L’inizio della via [4] non è male: la fessura è formata dalla parete strapiombante e da una scheggia arrotondata che butta in fuori. Dopo una trentina di metri, in parte fatti col piede destro nella fessura e l’altro nel vuoto, arrivo a un terrazzino dove trovo un chiodo. Sopra vi è uno strapiombino e più in alto il chiodo di sosta. Il Beppe mi raggiunge e mi preparo a ripartire. Nelle manovre tipiche del momento (passaggio dei moschettoni ricuperati, corde da sbrogliare) la mia Pentax Spotmatic trova il tempo per volare (e dai che l’è un vizio su ’sti Corni …). Atterra una quarantina di metri sotto, esplodendo. Giù la doppia. Ricupero l’obiettivo intatto e il rotolino delle diapositive. Torno a casa mesto, il portafogli alleggerito (allora il corpo macchina costava 80 mila lire in Svizzera, 105 mila a Milano …e per me 80 mila lire valevano un mese di lavoro).

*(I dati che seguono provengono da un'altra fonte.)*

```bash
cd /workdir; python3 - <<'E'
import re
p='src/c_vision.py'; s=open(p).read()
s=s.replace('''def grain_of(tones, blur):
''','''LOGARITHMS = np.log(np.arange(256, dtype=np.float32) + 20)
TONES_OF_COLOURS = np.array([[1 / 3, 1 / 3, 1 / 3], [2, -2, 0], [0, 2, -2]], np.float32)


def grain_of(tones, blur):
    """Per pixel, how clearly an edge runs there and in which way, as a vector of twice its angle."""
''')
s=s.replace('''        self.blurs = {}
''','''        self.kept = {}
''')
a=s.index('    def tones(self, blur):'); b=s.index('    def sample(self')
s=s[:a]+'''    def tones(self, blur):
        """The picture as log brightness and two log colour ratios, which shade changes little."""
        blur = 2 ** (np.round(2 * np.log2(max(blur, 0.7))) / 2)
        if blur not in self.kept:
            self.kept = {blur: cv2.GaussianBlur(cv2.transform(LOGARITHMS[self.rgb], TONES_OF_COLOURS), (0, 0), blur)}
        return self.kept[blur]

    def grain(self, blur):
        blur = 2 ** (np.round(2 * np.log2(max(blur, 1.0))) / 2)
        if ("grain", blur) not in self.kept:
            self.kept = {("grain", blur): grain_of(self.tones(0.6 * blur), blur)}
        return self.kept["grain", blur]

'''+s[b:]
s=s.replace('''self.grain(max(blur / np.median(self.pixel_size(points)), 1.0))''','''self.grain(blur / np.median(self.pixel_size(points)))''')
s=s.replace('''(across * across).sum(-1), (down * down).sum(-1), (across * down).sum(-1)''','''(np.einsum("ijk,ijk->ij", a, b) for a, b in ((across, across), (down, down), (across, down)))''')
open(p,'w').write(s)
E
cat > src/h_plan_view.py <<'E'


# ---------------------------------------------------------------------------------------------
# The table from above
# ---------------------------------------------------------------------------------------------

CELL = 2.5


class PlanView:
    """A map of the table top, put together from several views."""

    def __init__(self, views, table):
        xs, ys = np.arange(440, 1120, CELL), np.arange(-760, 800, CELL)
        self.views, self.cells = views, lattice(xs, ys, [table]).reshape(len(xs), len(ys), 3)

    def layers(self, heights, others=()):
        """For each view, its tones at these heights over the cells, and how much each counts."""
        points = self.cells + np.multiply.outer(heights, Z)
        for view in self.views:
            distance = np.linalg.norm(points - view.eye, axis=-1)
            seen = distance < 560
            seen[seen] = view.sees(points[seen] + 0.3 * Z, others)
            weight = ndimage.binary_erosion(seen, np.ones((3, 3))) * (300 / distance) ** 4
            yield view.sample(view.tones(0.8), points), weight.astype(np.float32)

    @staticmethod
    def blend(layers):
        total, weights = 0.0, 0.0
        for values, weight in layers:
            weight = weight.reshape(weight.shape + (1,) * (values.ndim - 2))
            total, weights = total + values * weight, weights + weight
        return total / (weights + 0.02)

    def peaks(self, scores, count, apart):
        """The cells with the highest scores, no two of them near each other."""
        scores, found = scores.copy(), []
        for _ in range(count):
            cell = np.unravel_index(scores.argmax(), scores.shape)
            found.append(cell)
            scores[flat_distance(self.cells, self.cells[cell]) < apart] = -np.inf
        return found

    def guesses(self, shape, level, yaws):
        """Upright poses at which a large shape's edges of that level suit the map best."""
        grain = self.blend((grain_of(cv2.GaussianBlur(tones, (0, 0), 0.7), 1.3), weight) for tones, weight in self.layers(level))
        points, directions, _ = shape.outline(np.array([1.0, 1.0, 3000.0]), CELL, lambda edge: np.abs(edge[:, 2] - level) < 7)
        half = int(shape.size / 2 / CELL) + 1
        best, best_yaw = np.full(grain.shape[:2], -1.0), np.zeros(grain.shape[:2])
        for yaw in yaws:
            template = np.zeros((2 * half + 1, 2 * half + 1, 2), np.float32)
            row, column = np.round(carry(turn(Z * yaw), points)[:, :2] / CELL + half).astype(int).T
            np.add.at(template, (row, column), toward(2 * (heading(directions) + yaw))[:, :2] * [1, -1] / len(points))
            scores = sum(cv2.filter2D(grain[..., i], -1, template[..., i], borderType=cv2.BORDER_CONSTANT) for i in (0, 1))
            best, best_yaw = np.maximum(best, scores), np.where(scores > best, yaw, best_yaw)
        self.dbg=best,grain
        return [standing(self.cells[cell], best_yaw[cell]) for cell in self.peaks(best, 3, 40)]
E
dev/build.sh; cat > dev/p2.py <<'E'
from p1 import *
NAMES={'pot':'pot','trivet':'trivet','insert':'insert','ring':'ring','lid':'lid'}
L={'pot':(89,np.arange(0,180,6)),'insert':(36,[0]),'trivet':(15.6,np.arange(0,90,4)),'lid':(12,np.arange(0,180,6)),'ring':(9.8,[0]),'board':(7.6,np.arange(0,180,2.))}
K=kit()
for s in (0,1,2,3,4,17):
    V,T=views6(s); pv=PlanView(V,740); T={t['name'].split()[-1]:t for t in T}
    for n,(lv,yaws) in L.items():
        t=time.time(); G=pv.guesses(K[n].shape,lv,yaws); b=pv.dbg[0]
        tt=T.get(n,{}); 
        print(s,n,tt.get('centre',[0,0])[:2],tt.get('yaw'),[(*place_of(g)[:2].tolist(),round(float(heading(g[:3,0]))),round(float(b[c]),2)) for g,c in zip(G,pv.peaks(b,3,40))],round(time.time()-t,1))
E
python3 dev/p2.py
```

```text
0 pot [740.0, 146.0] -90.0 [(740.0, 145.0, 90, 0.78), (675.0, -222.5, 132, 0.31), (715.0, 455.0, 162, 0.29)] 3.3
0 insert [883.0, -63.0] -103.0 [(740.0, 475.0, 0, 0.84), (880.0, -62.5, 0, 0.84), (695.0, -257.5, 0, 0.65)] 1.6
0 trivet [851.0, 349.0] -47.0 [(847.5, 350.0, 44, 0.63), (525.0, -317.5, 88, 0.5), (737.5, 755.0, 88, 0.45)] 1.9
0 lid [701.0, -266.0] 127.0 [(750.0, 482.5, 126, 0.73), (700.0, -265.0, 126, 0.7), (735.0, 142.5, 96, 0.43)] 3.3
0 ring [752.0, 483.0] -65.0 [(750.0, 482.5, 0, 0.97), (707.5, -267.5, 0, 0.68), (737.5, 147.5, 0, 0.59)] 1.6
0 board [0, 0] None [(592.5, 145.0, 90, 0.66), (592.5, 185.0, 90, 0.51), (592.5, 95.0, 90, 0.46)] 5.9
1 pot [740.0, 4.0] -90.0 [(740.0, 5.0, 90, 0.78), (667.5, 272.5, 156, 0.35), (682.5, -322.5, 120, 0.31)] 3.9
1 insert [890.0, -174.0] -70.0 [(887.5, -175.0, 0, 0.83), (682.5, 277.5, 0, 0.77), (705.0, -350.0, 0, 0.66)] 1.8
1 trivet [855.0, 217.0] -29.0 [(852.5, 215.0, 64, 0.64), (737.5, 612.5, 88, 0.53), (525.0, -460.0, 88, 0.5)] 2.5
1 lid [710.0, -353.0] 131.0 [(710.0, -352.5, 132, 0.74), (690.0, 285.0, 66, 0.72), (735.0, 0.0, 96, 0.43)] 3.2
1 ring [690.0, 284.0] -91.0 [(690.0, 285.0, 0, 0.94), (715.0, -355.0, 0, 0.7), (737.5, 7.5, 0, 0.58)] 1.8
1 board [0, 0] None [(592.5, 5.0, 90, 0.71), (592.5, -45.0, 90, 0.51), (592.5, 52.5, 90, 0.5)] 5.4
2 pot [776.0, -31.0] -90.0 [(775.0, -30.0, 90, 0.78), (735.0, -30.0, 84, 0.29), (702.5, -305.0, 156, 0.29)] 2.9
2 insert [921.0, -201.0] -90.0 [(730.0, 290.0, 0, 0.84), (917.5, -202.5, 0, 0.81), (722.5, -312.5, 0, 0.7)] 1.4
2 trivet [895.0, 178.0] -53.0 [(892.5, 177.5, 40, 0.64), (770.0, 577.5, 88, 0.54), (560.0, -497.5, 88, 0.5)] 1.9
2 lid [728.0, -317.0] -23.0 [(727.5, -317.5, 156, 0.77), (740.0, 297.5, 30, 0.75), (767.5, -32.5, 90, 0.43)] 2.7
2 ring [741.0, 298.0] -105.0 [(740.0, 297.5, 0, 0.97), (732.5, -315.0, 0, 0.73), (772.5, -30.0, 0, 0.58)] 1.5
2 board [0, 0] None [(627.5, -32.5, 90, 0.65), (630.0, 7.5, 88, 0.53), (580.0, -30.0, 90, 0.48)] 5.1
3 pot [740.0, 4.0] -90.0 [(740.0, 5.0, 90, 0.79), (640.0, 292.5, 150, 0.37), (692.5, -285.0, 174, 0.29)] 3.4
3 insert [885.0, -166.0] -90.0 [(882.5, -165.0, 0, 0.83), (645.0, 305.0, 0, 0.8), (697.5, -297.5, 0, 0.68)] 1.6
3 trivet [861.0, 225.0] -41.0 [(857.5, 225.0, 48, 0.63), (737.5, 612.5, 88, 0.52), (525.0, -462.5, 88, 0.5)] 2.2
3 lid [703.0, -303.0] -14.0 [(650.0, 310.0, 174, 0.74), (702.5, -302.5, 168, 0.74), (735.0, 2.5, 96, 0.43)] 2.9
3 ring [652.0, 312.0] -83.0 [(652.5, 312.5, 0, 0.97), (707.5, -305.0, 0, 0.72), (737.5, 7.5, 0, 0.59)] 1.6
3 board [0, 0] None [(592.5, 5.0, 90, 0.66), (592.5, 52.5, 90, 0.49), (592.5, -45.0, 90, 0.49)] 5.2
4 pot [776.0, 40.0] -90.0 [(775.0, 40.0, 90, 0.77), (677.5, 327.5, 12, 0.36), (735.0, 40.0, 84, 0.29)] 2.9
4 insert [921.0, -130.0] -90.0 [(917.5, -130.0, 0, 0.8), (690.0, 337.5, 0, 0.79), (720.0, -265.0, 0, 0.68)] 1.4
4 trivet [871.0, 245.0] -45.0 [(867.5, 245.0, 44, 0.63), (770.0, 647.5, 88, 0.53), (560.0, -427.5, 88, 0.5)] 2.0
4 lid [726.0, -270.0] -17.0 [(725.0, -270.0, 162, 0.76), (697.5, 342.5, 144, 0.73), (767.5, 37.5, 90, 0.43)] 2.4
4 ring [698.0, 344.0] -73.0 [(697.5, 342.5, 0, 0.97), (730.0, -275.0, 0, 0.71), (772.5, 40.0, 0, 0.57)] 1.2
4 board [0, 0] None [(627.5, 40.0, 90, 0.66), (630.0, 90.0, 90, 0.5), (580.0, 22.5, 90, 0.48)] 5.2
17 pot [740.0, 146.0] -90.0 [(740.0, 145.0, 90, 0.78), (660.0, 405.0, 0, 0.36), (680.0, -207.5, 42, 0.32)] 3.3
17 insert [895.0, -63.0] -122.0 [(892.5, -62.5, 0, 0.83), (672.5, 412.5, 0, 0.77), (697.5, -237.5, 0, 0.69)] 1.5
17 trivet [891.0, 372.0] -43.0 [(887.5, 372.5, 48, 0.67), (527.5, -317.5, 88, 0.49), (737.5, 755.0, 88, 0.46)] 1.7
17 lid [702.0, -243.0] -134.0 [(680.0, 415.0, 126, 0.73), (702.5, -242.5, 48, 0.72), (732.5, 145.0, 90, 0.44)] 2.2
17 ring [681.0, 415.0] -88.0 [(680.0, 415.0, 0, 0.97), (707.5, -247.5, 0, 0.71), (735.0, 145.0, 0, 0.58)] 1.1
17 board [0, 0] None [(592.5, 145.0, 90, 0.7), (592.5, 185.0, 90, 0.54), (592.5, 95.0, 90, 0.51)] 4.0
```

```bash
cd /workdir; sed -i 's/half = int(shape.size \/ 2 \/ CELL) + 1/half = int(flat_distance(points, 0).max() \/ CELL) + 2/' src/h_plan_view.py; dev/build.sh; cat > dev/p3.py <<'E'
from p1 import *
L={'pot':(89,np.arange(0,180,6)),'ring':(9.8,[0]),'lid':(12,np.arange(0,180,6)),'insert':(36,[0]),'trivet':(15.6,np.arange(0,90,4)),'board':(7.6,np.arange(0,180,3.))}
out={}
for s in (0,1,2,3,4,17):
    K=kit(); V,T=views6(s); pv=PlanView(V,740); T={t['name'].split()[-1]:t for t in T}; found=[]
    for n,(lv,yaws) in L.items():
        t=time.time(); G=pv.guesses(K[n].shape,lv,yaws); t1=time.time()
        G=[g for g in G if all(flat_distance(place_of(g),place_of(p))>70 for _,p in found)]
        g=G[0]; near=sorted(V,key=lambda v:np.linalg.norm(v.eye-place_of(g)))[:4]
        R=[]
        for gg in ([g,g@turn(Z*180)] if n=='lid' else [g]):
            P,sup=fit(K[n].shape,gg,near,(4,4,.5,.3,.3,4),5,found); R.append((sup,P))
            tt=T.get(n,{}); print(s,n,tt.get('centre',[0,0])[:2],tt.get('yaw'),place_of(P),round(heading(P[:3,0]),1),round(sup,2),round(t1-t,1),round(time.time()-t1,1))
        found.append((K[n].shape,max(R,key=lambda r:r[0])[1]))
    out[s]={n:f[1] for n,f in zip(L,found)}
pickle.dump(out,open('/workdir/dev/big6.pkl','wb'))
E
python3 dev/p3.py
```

[1] Schizzo della parete alla mano (cfr: L’isola senza nome, pp 408-409), oggi posso affermare che fino allo strapiombo terminale abbiamo seguito la Via Elvezio - aperta nel maggio 1965 da Pierlorenzo Acquistapace, Piero Ravà e Angelo Canali; difficoltà d’insieme: TD sostenuto, difficoltà max V, A2 - e di essere volato sui chiodi della Via Direttissima Città di Cantù.
[2] Nota anche come Via dei Tre Tetti, è opera di Darvino Dell’Oro e Dante Maggi (11 agosto 1947). Oggi è data per TD superiore, con difficoltà max di VI, A2.
[3] Nota tecnica: Pilastro Maggiore o Gian Maria, spigolo SE, prima ascensione Giorgio Tessari, Alfonso Riva, 1965; difficoltà max A1, IV.
[4] È il primo tiro della Don Arturo Pozzi - salita nel luglio 1964 da Giorgio Tessari e Antonio Rusconi; V+, V, A1.